Associated Press Writer= WASHINGTON (AP) — Attorney General Eric Holder left open the possibility Thursday to prosecuting former Bush administration officials but ruled out filing charges merely over disagreements about policy.

"I will not permit the criminalization of policy differences," Holder testified before a House Appropriations subcommittee.

"However, it is my responsibility as attorney general to enforce the law. It is my duty to enforce the law.
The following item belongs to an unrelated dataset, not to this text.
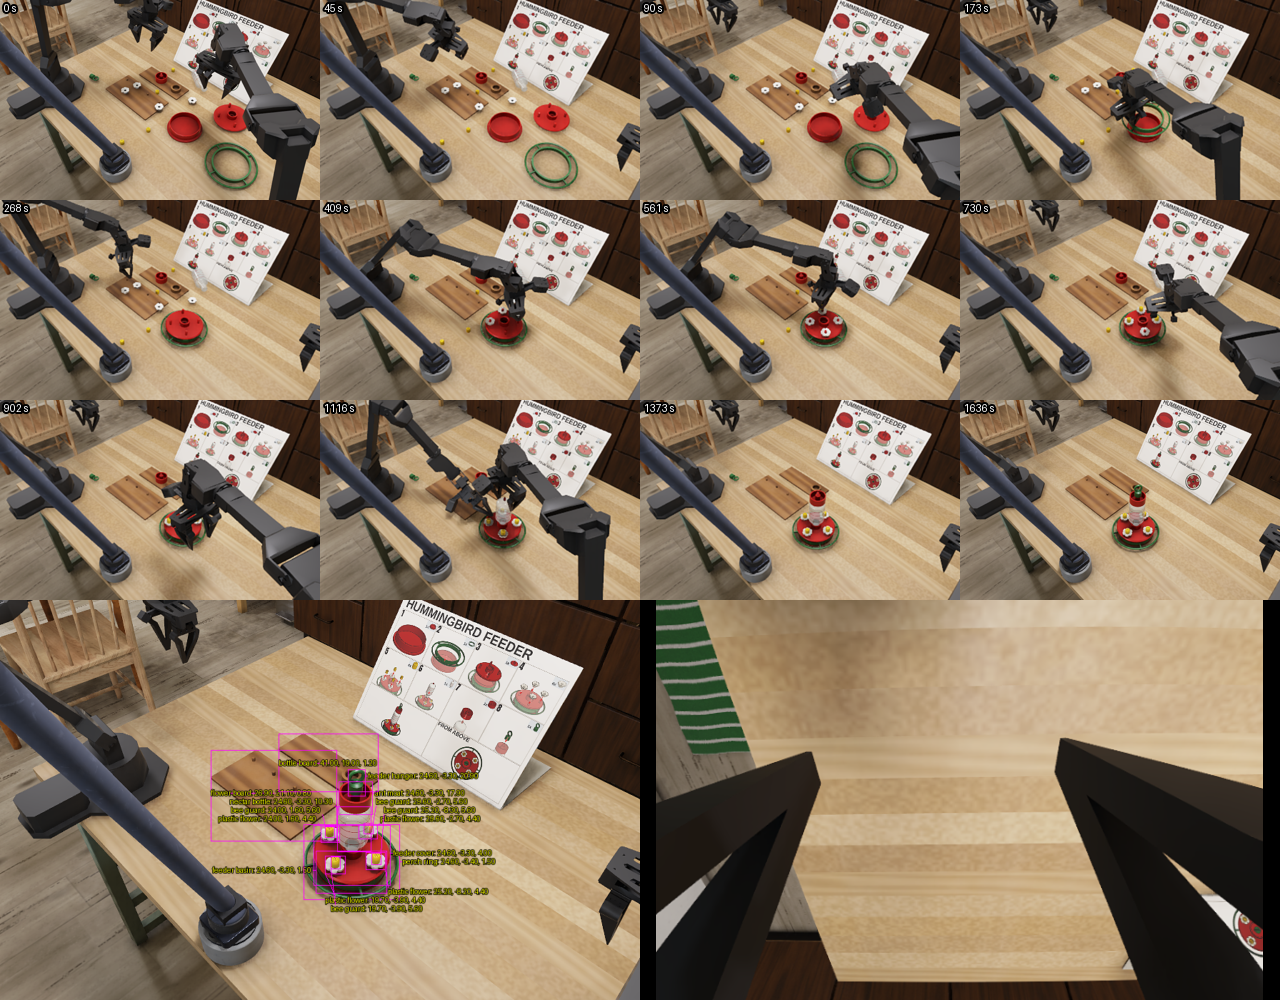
If I see evidence of wrongdoing I will pursue it to the full extent of the law," he said.


~snip~

"It is certainly the intention of this administration not to play hide and seek, or not to release certain things," said Holder. "It is not our intention to try to advance a political agenda or to try to hide things from the American people."


CIA Exhales: 99 Out of 101 Torture Cases Dropped
http://www.wired.com/dangerroom/2011/06/cia-exhales-99-out-of-101-torture-cases-dropped/

This is how one of the darkest chapters in U.S. counterterrorism ends: with practically every instance of suspected CIA torture dodging criminal scrutiny. It’s one of the greatest gifts the Justice Department could have given the CIA as David Petraeus takes over the agency.

Over two years after Attorney General Eric Holder instructed a special prosecutor, John Durham, to “preliminar(ily) review” whether CIA interrogators unlawfully tortured detainees in their custody, Holder announced on Thursday afternoon that he’ll pursue criminal investigations in precisely two out of 101 cases of suspected detainee abuse. Some of them turned out not to have involved CIA officials after all. Both of the cases that move on to a criminal phase involved the “death in custody” of detainees, Holder said.

But just because there’s a further criminal inquiry doesn’t necessarily mean there will be any charges brought against CIA officials involved in those deaths. If Holder’s decision on Thursday doesn’t actually end the Justice Department’s review of torture in CIA facilities, it brings it awfully close, as outgoing CIA Director Leon Panetta noted.

“On this, my last day as Director, I welcome the news that the broader inquiries are behind us,” Panetta wrote to the CIA staff on Thursday. “We are now finally about to close this chapter of our Agency’s history.”